- IATA: none; ICAO: none;

Summary
- Airport type: Public
- Owner: Portuguese State
- Serves: Lisbon, Portugal
- Location: Cabo Ruivo, Lisbon
- Elevation AMSL: 0 m (0 ft)
- Coordinates: 38°45′54.50″N 09°05′41.44″W﻿ / ﻿38.7651389°N 9.0948444°W

Map
- Cabo Ruivo Location within Portugal

= Cabo Ruivo Seaplane Base =

Former Portuguese seaplane base

Cabo Ruivo Seaplane Base (Aeroporto Marítimo de Cabo Ruivo) was an international airport for seaplanes located in the city of Lisbon, the capital of Portugal. It takes its name from the Lisbon neighbourhood of Cabo Ruivo. The airport was, especially throughout the Second World War, a major gateway and escape route for intercontinental air travel.

== History ==
In the 1930s, the Portuguese Government decided to replace the Campo Internacional de Aterragem, at Alverca, with two new airports nearer to Lisbon's city center: today's Lisbon Portela Airport and the Cabo Ruivo Seaplane Base on the Tagus River, which handled transatlantic flights operated with seaplanes. Pan Am established its provisional seaplane base in Cabo Ruivo in 1938, at the southeast edge of today's Parque das Nações. In 1942, the Portuguese Government decided to create a proper air-marine base, initially intended to be located on the same
site. Eventually, it was decided to build the airport structures around the Doca dos Olivais., two miles further up the Tagus. Avenida de Berlim, a major road, was built to connect the land and sea airports.

The US intercontinental airline Pan American World Airways, which was a major promoter of the airport's construction, used the airport as a hub for its transatlantic flights until 1945.

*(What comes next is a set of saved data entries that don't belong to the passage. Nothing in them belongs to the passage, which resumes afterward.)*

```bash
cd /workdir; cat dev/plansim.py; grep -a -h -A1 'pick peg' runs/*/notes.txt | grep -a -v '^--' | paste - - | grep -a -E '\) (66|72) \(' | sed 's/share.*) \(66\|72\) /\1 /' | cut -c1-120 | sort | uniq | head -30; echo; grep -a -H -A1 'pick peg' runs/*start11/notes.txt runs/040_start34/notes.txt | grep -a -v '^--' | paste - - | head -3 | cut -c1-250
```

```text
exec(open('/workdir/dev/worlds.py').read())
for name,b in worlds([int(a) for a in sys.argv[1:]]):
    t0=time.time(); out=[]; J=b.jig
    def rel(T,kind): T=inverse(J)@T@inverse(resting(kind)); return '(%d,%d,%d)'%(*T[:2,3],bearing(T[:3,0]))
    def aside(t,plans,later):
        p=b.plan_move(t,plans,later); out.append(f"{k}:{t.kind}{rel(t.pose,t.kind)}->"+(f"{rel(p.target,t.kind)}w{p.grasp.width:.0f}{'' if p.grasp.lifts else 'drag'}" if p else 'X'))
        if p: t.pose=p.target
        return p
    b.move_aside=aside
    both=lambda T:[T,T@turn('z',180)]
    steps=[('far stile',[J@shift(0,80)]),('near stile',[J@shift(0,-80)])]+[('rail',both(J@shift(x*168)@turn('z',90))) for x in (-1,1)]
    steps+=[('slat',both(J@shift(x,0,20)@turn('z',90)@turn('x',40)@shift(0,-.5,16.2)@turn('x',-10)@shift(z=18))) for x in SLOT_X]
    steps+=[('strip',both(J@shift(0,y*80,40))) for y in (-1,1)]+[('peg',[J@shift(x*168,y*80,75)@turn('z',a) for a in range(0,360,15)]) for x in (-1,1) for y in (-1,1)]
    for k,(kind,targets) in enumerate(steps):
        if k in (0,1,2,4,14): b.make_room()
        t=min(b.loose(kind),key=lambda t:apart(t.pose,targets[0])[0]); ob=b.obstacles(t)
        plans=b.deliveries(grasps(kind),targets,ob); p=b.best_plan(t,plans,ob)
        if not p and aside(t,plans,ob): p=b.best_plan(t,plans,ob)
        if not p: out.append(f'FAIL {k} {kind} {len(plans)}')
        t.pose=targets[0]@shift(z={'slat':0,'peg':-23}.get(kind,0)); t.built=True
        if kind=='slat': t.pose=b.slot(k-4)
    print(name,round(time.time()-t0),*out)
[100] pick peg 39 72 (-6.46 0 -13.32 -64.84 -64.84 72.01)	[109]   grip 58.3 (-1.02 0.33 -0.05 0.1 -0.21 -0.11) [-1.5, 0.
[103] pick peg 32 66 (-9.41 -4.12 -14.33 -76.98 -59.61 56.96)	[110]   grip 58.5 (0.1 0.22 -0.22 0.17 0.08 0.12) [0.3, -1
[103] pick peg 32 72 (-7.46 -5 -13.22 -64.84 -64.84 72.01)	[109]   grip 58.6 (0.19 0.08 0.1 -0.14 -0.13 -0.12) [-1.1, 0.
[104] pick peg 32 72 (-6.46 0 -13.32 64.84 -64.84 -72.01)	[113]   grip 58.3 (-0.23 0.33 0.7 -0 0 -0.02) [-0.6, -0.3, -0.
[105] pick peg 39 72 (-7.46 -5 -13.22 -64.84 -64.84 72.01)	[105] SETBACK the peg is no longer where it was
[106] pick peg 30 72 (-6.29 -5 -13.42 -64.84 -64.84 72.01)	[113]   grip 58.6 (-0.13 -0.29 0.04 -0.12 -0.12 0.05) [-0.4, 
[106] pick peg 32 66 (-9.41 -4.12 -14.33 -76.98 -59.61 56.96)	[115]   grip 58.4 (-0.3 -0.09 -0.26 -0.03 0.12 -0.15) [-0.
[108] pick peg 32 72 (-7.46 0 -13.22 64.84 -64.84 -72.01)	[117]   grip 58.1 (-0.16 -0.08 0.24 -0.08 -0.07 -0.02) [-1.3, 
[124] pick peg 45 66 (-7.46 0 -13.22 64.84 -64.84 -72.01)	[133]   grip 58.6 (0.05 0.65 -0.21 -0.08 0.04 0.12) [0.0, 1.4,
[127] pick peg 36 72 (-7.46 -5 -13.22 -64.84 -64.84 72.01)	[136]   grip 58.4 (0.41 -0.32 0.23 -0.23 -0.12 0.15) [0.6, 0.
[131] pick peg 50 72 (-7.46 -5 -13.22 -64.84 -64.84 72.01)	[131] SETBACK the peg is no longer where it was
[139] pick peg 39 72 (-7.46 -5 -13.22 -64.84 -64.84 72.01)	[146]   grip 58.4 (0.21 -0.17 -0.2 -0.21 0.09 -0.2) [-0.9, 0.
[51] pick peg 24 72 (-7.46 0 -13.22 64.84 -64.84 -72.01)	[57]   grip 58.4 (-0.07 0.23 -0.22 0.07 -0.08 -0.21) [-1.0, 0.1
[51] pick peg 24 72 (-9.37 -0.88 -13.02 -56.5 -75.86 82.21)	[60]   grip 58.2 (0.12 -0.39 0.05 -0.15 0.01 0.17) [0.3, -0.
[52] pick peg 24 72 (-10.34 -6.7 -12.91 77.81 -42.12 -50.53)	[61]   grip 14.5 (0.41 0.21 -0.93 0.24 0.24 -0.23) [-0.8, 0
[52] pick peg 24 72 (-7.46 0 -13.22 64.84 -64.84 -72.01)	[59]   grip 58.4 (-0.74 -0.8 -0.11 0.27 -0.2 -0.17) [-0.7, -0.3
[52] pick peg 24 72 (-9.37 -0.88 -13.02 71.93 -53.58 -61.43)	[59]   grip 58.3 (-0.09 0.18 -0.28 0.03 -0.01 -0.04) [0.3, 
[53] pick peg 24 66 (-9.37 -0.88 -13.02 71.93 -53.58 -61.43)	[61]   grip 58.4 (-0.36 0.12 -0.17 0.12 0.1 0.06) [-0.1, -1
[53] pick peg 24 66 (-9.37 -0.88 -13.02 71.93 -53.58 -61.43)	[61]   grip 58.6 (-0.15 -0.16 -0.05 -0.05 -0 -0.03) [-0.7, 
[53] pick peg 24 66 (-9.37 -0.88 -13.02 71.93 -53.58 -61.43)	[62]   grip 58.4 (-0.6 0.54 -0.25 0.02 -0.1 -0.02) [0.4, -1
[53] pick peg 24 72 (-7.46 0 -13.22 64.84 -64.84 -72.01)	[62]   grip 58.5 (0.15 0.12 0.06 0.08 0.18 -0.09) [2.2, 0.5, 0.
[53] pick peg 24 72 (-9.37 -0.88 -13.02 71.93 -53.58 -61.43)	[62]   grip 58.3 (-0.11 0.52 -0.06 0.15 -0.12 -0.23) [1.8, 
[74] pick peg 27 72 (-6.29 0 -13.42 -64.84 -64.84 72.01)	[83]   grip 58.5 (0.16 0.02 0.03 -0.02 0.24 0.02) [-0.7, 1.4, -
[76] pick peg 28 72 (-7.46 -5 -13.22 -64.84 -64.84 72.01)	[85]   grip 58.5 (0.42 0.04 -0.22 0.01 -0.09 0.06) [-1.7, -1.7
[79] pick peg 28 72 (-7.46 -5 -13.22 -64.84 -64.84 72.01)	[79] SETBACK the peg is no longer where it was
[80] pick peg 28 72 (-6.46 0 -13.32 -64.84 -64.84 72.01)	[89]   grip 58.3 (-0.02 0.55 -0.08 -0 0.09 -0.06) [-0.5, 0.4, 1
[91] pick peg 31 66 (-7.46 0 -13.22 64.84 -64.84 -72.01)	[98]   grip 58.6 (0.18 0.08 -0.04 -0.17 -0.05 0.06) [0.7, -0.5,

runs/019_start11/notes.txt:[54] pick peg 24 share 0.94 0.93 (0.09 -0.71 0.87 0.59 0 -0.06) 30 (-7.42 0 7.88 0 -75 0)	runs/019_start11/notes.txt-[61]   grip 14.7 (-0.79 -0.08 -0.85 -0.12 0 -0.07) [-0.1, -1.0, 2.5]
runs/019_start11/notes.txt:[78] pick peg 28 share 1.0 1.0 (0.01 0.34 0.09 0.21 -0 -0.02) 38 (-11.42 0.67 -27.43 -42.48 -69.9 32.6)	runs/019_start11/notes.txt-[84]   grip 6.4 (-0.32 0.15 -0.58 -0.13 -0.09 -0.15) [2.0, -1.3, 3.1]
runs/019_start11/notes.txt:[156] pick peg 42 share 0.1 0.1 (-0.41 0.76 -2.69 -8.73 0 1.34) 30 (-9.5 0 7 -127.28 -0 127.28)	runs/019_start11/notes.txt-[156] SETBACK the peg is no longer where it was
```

The first scheduled commercial passenger flight, from Port Washington, landed on 29 June 1939 on the water airstrip of the Cabo Ruivo Seaplane Base. This Atlantic flight from New York to Lisbon was operated by a Boeing 314 "Dixie Clipper" of Pan American World Airways, with 22 passengers and 11 crew members on board.

During World War II, the transatlantic clippers provided an escape route for refugees from Continental Europe, taking advantage of Portugal's neutral stance in the war.

With the enormous increase in the importance of terrestrial air traffic the era of seaplanes ended and the flight operations in Cabo Ruivo were discontinued in the late 1950s. The dock was redeveloped in the context of Lisbon's 1998 World Expo. Today, the dock is at the center of the Parque das Nações, where the Lisbon Oceanarium is located.

==Accidents and incidents==
On 22 February 1943, the Yankee Clipper seaplane of Pan American World Airways was destroyed in a crash while landing on the Tagus River. 24 of the 39 occupants were killed. In 1958, a Martin PBM-5 Mariner crashed on an outbound flight to Madeira, about an hour after taking off from Cabo Ruivo.